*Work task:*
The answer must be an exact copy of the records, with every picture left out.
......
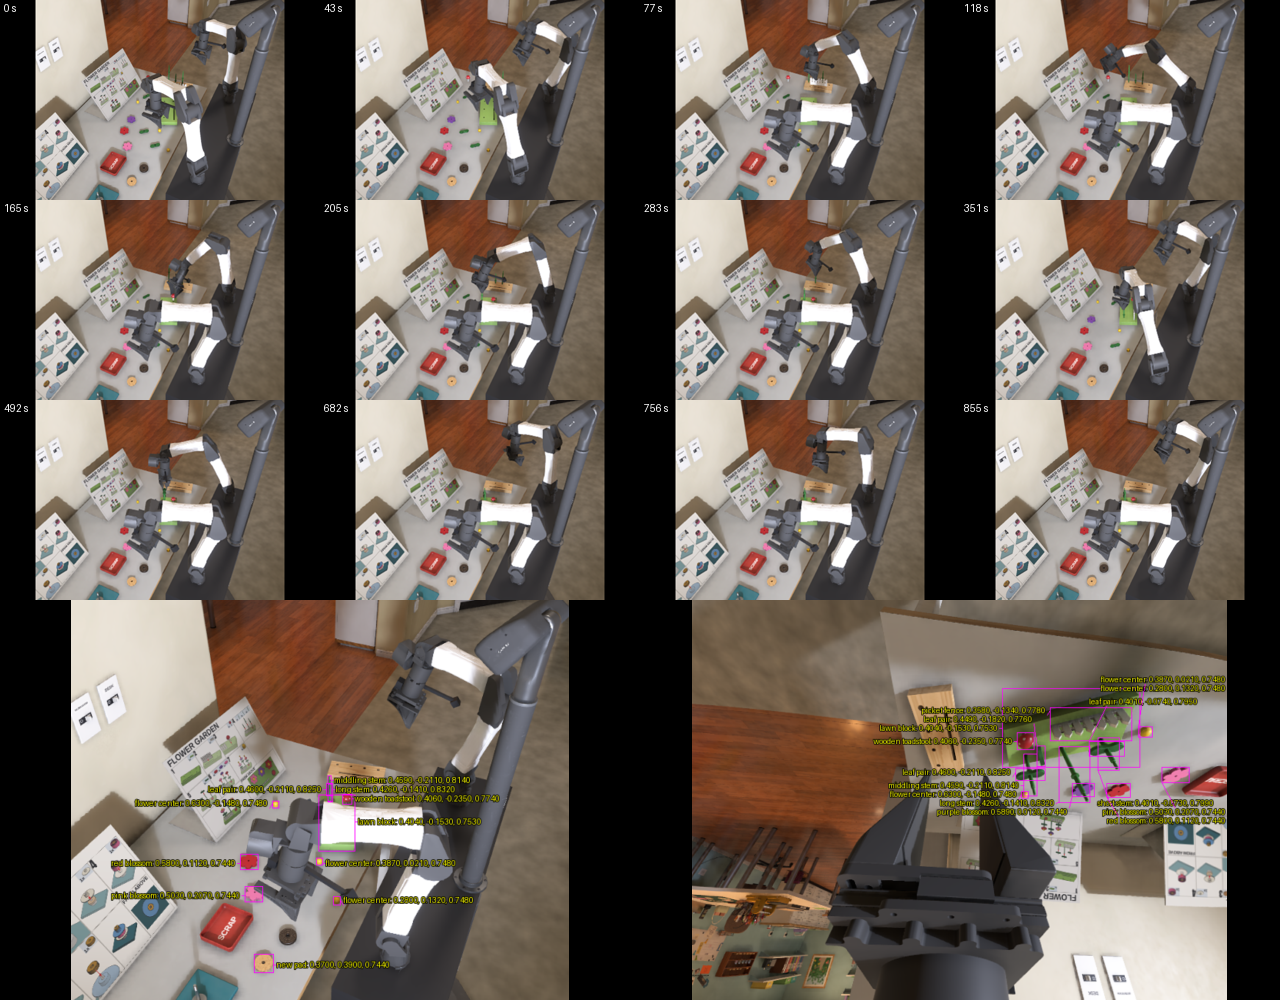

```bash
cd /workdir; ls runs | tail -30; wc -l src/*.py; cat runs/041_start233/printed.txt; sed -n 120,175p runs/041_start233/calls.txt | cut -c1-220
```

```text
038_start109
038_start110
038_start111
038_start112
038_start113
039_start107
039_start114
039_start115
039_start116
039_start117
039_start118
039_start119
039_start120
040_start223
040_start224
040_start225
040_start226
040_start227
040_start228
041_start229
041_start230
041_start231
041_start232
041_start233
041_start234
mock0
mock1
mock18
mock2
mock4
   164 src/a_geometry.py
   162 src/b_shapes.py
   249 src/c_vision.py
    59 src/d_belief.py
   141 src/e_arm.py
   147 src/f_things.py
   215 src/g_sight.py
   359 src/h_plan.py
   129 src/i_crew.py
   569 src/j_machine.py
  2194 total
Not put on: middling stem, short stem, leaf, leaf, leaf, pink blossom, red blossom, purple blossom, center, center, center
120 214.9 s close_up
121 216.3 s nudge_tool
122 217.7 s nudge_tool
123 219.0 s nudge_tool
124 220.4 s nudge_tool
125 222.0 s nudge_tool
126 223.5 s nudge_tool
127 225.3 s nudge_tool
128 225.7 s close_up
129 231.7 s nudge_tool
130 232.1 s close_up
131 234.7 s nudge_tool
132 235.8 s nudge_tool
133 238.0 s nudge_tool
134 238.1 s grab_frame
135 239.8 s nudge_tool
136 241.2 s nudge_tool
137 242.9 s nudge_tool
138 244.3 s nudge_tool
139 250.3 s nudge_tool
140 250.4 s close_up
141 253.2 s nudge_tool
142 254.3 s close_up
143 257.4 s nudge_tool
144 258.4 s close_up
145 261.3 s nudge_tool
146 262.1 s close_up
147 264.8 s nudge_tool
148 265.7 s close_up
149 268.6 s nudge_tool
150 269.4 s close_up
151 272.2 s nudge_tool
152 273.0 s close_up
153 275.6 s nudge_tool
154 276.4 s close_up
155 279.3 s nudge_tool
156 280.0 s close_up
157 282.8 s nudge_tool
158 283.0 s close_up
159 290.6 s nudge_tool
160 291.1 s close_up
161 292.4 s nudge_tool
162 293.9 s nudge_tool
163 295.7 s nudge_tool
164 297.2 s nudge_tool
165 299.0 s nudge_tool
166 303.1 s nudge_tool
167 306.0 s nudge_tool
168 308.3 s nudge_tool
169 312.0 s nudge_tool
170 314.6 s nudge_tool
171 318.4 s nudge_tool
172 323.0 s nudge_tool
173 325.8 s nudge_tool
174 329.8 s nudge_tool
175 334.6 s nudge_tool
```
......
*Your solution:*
```bash
cd /workdir; ls runs | tail -30; wc -l src/*.py; cat runs/041_start233/printed.txt; sed -n 120,175p runs/041_start233/calls.txt | cut -c1-220
```

```text
038_start109
038_start110
038_start111
038_start112
038_start113
039_start107
039_start114
039_start115
039_start116
039_start117
039_start118
039_start119
039_start120
040_start223
040_start224
040_start225
040_start226
040_start227
040_start228
041_start229
041_start230
041_start231
041_start232
041_start233
041_start234
mock0
mock1
mock18
mock2
mock4
   164 src/a_geometry.py
   162 src/b_shapes.py
   249 src/c_vision.py
    59 src/d_belief.py
   141 src/e_arm.py
   147 src/f_things.py
   215 src/g_sight.py
   359 src/h_plan.py
   129 src/i_crew.py
   569 src/j_machine.py
  2194 total
Not put on: middling stem, short stem, leaf, leaf, leaf, pink blossom, red blossom, purple blossom, center, center, center
120 214.9 s close_up
121 216.3 s nudge_tool
122 217.7 s nudge_tool
123 219.0 s nudge_tool
124 220.4 s nudge_tool
125 222.0 s nudge_tool
126 223.5 s nudge_tool
127 225.3 s nudge_tool
128 225.7 s close_up
129 231.7 s nudge_tool
130 232.1 s close_up
131 234.7 s nudge_tool
132 235.8 s nudge_tool
133 238.0 s nudge_tool
134 238.1 s grab_frame
135 239.8 s nudge_tool
136 241.2 s nudge_tool
137 242.9 s nudge_tool
138 244.3 s nudge_tool
139 250.3 s nudge_tool
140 250.4 s close_up
141 253.2 s nudge_tool
142 254.3 s close_up
143 257.4 s nudge_tool
144 258.4 s close_up
145 261.3 s nudge_tool
146 262.1 s close_up
147 264.8 s nudge_tool
148 265.7 s close_up
149 268.6 s nudge_tool
150 269.4 s close_up
151 272.2 s nudge_tool
152 273.0 s close_up
153 275.6 s nudge_tool
154 276.4 s close_up
155 279.3 s nudge_tool
156 280.0 s close_up
157 282.8 s nudge_tool
158 283.0 s close_up
159 290.6 s nudge_tool
160 291.1 s close_up
161 292.4 s nudge_tool
162 293.9 s nudge_tool
163 295.7 s nudge_tool
164 297.2 s nudge_tool
165 299.0 s nudge_tool
166 303.1 s nudge_tool
167 306.0 s nudge_tool
168 308.3 s nudge_tool
169 312.0 s nudge_tool
170 314.6 s nudge_tool
171 318.4 s nudge_tool
172 323.0 s nudge_tool
173 325.8 s nudge_tool
174 329.8 s nudge_tool
175 334.6 s nudge_tool
```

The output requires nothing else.